Barty heard the remark and his face turned red. He was losing his audience but had a trick up his sleeve. “Would you like to be fascinated?” he asked. 

“You mean FASCINATION the app?” said the first.  

“Fascination the ass,” said the second. 

“Watch this,” said Barty. He touched the center of his forehead, and the word MIRA appeared in stacked letters under his skin.  

“Nice try. But my name is Mithra,” said the first. 

“Not according to SILO,” said Barty lamely. 

“You checked the wrong bio, funny man.”  

“Aren’t we a bunch of hosers?” said Derek, who had been watching.  

“Posers I would say,” Aryana laughed.

“Right on the noser,” said the beautiful woman who just arrived. She was dressed in a tight-fitting angora sweater, sprayed stockings, and vicuna-skin boots. 

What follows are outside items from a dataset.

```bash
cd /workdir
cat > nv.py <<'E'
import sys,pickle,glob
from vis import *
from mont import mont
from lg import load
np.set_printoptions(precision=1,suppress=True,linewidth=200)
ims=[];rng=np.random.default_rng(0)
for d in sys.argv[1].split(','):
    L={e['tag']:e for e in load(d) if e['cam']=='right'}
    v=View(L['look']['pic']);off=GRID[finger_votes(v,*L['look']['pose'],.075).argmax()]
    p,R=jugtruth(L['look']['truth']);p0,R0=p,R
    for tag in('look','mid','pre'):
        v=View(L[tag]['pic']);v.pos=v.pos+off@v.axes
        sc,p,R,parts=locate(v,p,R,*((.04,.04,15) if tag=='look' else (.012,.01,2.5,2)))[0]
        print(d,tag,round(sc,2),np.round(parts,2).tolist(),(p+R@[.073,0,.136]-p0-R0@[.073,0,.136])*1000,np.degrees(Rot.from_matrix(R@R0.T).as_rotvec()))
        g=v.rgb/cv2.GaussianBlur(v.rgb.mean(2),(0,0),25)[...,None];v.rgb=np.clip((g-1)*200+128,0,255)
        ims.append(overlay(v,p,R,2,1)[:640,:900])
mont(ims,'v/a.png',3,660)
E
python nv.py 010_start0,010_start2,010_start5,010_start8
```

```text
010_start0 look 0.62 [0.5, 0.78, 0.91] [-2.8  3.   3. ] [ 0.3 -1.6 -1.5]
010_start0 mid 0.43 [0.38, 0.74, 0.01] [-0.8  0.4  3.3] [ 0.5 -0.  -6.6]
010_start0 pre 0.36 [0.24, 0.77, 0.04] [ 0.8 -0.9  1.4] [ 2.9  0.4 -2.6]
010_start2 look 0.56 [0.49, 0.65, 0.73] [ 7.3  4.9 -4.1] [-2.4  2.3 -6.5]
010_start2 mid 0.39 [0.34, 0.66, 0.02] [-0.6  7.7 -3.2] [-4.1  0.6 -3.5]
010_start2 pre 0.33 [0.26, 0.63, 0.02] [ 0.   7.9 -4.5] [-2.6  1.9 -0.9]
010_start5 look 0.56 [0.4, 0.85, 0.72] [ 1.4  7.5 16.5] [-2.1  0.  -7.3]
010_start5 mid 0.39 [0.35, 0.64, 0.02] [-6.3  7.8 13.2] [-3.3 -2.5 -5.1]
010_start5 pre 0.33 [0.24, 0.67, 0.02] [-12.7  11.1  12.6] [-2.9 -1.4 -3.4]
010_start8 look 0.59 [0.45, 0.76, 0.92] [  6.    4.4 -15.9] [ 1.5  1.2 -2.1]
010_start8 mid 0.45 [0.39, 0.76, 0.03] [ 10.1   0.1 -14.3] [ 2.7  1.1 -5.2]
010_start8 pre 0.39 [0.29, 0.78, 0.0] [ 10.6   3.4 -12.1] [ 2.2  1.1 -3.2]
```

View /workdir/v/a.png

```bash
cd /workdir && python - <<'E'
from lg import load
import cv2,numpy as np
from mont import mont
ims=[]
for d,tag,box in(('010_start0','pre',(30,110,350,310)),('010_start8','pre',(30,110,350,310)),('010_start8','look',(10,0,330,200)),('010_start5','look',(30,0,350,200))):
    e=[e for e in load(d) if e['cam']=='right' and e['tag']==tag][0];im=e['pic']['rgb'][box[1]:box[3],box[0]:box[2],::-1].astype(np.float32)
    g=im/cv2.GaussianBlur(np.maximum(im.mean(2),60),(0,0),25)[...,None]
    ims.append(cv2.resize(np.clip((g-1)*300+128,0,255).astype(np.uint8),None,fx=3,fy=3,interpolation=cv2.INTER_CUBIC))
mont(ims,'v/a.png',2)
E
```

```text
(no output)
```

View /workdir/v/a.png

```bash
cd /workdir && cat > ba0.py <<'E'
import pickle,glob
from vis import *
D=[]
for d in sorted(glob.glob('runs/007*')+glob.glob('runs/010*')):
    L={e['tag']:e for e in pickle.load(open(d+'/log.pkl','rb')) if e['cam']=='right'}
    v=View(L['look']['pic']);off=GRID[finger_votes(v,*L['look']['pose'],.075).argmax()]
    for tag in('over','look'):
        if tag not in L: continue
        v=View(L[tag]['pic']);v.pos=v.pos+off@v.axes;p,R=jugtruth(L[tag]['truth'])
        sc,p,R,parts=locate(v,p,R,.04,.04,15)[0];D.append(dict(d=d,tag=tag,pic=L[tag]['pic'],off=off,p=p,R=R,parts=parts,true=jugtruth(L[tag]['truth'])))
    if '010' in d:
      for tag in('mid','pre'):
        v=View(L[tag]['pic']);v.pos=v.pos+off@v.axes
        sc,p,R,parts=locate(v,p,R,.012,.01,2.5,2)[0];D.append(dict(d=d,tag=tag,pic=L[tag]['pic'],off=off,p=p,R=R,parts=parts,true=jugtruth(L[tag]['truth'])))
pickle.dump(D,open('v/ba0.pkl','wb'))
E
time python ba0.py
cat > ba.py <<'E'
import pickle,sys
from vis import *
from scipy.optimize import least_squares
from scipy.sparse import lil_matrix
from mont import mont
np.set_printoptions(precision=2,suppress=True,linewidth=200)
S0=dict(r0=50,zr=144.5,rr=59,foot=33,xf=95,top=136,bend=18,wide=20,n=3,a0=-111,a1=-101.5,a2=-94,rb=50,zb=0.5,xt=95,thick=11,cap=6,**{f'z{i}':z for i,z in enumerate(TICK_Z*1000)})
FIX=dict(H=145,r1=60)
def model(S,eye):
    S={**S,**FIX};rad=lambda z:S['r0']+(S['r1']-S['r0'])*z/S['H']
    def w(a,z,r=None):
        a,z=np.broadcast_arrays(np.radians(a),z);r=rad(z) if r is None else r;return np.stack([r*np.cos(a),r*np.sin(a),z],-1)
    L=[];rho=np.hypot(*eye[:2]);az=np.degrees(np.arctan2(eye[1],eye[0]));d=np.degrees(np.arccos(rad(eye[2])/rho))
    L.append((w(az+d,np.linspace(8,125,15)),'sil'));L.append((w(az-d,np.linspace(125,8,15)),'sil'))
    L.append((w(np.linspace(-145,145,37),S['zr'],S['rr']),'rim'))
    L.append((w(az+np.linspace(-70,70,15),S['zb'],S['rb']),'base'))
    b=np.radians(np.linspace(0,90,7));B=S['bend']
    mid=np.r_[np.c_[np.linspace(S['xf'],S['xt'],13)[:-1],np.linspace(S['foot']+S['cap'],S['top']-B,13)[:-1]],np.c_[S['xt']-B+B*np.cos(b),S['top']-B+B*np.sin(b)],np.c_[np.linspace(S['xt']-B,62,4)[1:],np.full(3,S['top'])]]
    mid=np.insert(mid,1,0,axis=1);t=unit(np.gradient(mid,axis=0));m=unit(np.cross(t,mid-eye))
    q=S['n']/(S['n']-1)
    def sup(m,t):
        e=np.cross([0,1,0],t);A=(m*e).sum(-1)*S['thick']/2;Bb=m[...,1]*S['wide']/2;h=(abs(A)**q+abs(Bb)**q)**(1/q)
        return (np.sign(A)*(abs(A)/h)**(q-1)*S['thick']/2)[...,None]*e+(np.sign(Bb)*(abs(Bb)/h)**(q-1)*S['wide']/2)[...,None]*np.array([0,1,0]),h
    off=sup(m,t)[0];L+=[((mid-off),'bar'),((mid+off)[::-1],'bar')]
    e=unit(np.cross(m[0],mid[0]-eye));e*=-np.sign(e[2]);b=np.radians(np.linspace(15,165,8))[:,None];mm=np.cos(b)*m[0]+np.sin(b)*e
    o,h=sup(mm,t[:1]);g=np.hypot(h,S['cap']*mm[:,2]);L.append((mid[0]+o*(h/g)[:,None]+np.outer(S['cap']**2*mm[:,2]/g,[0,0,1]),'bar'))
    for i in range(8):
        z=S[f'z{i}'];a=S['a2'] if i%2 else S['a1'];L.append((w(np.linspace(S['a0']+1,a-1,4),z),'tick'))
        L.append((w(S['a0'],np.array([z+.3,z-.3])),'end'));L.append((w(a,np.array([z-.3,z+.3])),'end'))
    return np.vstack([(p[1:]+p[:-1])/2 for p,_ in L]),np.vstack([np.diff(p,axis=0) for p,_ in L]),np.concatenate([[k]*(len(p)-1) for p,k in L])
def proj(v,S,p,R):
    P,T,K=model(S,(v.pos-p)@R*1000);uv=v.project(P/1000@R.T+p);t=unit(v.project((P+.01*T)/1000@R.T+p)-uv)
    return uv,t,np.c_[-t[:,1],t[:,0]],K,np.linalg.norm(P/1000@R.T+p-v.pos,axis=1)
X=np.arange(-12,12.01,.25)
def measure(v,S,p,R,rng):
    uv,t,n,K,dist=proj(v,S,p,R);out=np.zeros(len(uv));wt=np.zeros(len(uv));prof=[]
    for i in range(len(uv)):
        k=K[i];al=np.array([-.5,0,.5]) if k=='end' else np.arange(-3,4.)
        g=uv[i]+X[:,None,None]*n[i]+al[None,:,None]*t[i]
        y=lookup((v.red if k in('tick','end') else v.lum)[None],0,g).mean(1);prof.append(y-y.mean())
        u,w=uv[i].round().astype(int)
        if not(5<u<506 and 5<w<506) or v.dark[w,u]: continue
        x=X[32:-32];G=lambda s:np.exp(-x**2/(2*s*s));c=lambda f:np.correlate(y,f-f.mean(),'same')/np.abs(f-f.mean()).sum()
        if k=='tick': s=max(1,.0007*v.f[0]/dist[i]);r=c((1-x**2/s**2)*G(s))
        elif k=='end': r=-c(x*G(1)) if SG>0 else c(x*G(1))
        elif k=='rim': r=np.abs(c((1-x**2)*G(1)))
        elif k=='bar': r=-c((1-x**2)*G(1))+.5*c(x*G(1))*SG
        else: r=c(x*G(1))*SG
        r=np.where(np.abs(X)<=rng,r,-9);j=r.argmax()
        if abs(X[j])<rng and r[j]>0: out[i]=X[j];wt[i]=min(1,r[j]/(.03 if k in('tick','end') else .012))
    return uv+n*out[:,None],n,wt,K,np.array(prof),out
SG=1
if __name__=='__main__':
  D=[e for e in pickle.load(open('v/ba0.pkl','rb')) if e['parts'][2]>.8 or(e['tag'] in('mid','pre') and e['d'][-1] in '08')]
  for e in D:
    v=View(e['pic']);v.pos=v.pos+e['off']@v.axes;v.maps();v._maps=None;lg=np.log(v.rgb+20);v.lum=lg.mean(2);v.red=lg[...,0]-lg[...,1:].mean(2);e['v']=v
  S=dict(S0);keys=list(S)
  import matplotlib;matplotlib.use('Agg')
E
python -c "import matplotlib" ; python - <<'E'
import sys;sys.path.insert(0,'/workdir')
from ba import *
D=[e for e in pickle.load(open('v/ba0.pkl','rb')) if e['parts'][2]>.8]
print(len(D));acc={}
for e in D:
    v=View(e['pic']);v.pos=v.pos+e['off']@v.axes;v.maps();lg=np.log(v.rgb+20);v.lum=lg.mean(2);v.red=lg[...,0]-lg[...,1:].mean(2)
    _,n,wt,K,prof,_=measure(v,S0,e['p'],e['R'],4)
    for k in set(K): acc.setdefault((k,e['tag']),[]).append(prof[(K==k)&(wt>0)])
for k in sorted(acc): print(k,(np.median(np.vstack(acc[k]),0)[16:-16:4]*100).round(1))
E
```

“Is somebody going to close the hole on the balcony? It’s getting windy,” said Mithra.

“Did somebody fart?” John said, looking sour. 

A soft tone sounded and dining chairs emerged from the floor. 

“It’s cold, John. Can you close the hole?” said Aryana.  

“I’ll help you,” I volunteered. 

“I will too,” said the young woman in turquoise.  

“The hole isn’t closing,” I said.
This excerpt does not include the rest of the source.